Last week we started 2025 in exactly the right way. We spent the afternoon praying together for our church, our city, our country and our world. It was, as far as I can remember, the best-attended prayer meeting we’ve ever had, and it’s been a long time since I’ve been so encouraged by you. So I wanted to thank you for that.

Last Sunday morning we prepared for that meeting by spending our time in 2 Corinthians 1.11, talking about what happens when we pray together. We saw that when we pray together, God answers; when we pray together, we learn to pray; when we pray together, we see bigger; and finally, when we pray together, God is glorified. As Paul says, when God answers the prayers of many, it gives many the opportunity to thank God for his answer.

But there was one thing we didn’t address last week, that I want to address today. And that is this simple question: What happens when God says no?

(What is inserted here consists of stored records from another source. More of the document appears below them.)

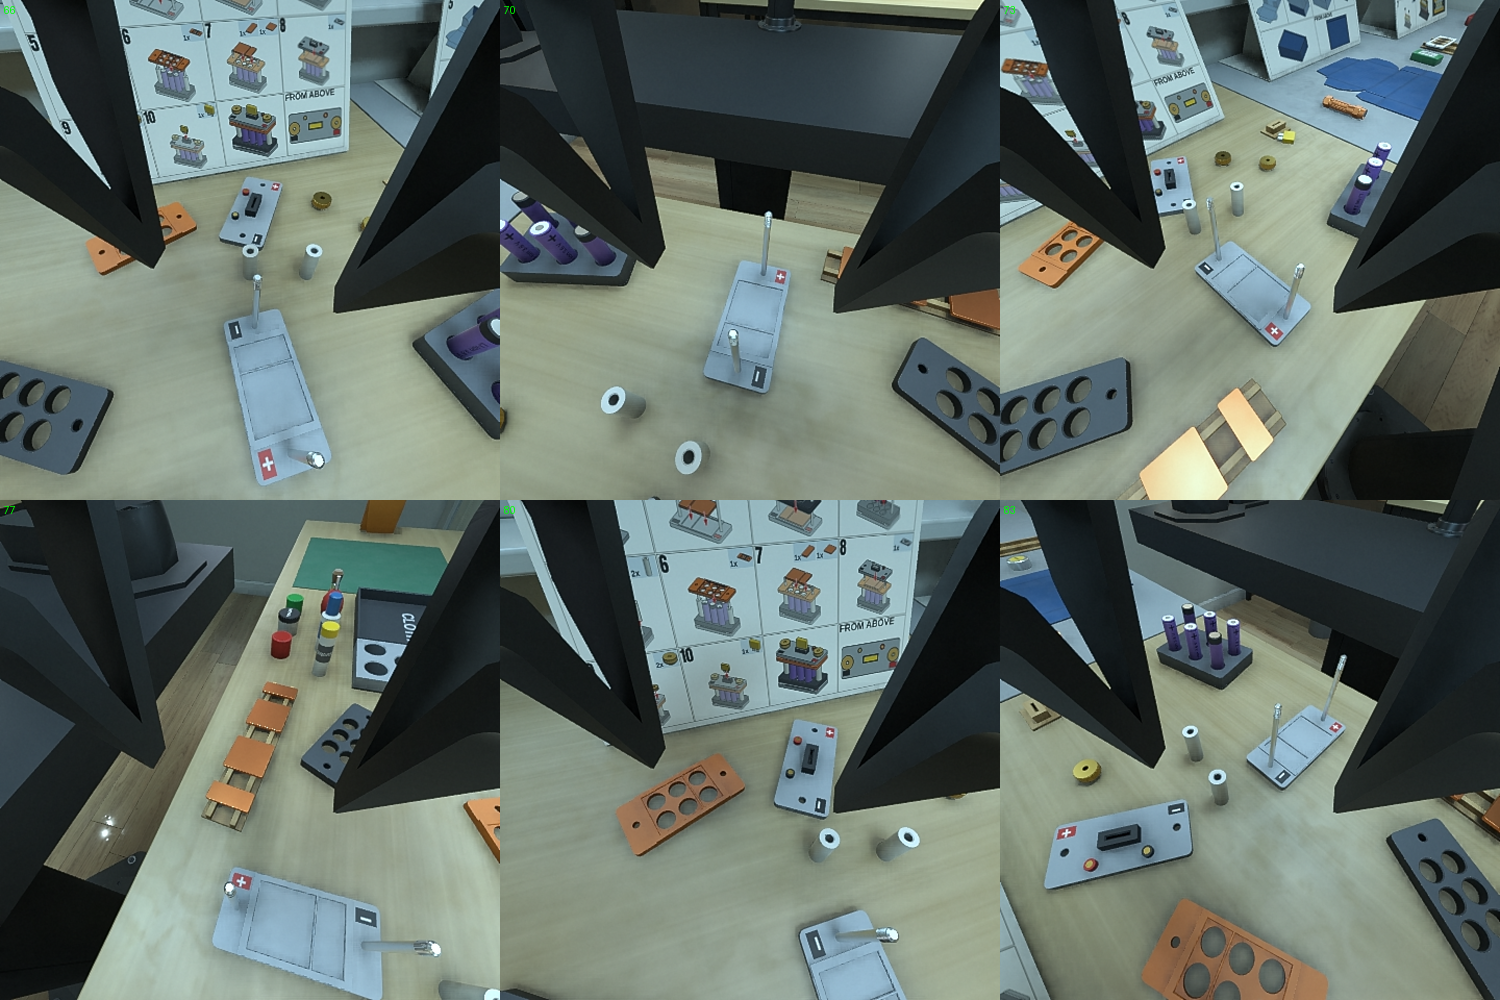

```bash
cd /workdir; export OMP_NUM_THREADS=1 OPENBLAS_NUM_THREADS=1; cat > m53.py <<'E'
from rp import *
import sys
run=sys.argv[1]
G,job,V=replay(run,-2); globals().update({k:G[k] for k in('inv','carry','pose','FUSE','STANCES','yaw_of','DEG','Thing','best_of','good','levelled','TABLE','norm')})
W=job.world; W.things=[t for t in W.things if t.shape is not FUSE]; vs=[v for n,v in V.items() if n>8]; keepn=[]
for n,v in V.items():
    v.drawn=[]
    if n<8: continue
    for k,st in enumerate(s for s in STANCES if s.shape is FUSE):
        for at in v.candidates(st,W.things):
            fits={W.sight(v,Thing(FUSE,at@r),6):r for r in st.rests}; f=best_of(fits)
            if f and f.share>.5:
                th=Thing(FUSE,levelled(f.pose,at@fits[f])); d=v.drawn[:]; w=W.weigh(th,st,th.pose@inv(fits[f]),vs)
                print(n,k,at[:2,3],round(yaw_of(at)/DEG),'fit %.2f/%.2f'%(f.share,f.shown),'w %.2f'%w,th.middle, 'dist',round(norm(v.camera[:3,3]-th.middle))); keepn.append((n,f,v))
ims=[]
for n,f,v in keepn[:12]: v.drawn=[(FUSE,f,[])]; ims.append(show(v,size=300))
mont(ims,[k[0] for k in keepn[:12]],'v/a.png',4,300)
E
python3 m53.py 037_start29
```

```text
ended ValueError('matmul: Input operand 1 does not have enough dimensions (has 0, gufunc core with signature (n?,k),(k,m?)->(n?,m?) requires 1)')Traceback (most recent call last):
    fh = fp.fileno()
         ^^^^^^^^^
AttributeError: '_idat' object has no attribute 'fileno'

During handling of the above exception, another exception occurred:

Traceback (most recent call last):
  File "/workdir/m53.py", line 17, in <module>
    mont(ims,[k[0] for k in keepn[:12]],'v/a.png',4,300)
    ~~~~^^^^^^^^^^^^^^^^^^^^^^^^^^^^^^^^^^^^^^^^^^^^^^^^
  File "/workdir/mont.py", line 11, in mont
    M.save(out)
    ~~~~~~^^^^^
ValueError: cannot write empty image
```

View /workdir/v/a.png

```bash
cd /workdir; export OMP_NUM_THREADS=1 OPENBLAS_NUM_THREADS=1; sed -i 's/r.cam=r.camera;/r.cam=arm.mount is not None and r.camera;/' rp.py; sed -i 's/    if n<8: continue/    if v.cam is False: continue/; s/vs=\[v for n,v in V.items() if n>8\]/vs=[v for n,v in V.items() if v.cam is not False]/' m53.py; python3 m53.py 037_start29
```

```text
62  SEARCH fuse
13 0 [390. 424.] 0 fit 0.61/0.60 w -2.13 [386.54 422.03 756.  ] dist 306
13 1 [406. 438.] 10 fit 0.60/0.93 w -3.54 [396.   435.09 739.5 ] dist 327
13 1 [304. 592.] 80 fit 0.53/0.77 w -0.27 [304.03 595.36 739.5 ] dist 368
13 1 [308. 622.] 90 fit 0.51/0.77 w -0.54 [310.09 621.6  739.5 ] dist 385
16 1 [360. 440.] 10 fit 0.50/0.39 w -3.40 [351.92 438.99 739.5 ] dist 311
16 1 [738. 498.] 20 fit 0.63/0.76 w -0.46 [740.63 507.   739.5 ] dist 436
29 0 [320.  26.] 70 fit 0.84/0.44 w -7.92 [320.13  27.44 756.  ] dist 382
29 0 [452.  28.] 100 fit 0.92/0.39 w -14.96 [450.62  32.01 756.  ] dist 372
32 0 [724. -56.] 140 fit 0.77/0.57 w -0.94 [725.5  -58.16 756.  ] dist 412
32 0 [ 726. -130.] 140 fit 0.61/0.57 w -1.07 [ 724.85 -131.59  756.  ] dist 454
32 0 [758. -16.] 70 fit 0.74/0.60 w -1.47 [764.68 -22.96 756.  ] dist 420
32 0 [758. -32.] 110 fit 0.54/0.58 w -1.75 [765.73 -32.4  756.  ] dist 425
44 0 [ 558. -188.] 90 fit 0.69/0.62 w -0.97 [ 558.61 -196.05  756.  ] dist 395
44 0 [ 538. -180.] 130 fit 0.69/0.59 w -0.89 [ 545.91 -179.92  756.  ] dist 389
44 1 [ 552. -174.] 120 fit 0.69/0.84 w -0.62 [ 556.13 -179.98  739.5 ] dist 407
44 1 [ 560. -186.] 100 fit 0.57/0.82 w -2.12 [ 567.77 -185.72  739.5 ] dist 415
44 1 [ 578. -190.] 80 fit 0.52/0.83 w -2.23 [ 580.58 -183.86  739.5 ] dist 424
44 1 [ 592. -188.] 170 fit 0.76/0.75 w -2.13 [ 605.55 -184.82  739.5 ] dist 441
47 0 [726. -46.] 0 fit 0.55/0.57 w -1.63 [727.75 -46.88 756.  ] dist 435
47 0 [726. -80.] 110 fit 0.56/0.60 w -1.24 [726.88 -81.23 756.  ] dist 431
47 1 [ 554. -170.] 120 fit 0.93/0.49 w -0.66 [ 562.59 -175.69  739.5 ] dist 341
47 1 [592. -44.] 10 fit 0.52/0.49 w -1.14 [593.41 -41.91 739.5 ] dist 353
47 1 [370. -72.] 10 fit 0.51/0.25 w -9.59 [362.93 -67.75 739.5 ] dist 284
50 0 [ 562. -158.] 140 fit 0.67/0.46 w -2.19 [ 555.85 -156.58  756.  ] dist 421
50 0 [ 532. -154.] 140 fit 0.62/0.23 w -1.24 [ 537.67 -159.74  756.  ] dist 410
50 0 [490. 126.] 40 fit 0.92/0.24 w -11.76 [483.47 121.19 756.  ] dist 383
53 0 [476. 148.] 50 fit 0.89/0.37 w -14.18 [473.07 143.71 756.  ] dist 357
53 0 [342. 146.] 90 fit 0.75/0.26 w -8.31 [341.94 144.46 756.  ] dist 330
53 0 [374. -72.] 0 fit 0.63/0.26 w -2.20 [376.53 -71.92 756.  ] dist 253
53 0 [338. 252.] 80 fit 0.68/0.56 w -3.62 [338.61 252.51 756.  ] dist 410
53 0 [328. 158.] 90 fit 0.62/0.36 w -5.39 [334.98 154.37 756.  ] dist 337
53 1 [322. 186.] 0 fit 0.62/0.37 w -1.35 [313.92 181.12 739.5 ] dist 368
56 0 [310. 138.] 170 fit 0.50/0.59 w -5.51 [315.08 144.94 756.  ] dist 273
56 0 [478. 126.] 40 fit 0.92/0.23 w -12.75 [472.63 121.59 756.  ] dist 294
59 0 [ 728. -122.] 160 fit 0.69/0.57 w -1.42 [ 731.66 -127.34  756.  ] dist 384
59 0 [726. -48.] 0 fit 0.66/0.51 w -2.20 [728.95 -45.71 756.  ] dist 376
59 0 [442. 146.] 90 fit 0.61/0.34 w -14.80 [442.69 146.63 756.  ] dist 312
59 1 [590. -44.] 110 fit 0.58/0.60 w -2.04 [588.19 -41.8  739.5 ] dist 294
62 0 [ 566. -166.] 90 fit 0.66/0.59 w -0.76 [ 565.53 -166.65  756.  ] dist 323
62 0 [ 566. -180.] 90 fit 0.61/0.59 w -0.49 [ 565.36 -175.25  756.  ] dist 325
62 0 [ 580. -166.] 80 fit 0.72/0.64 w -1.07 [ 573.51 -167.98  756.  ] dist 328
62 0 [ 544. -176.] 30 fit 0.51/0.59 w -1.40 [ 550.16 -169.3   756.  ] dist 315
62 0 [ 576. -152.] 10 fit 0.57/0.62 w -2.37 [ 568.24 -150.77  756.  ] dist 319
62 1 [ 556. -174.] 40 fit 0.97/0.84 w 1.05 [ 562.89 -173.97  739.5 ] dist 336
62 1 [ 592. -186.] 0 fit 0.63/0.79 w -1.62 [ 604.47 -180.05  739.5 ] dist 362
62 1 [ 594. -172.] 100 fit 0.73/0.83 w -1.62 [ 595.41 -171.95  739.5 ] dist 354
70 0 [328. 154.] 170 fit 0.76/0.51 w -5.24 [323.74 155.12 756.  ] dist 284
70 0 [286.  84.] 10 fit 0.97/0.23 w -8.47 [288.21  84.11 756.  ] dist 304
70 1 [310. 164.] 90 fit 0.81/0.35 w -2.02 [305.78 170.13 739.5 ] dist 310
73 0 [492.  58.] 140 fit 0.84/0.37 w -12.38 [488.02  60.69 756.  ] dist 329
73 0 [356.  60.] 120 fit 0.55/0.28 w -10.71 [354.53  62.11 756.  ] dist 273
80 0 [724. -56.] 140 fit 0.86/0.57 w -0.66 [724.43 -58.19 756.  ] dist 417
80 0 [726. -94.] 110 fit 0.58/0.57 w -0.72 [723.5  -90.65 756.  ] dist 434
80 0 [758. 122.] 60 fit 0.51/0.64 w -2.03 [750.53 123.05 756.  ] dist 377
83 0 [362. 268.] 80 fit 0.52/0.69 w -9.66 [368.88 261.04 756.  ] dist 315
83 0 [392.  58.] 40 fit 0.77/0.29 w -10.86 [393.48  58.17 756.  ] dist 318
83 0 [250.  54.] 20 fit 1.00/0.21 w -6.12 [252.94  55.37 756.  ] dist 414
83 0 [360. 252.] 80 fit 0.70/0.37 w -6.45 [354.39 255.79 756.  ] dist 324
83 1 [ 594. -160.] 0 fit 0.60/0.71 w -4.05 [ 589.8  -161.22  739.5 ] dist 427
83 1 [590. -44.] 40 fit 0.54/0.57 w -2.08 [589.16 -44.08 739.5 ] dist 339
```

I don’t want to be manipulative with this message, so I want to put all my cards out on the table. A couple of months ago, we knew we were going to have a prayer service on January 5th, and we knew we were going to be starting the gospel of Mark on the 19th. That left January 12th open for something else. So back in November, we were already talking about the possibility of addressing this subject today—and that is, what happens if our building project doesn’t go through?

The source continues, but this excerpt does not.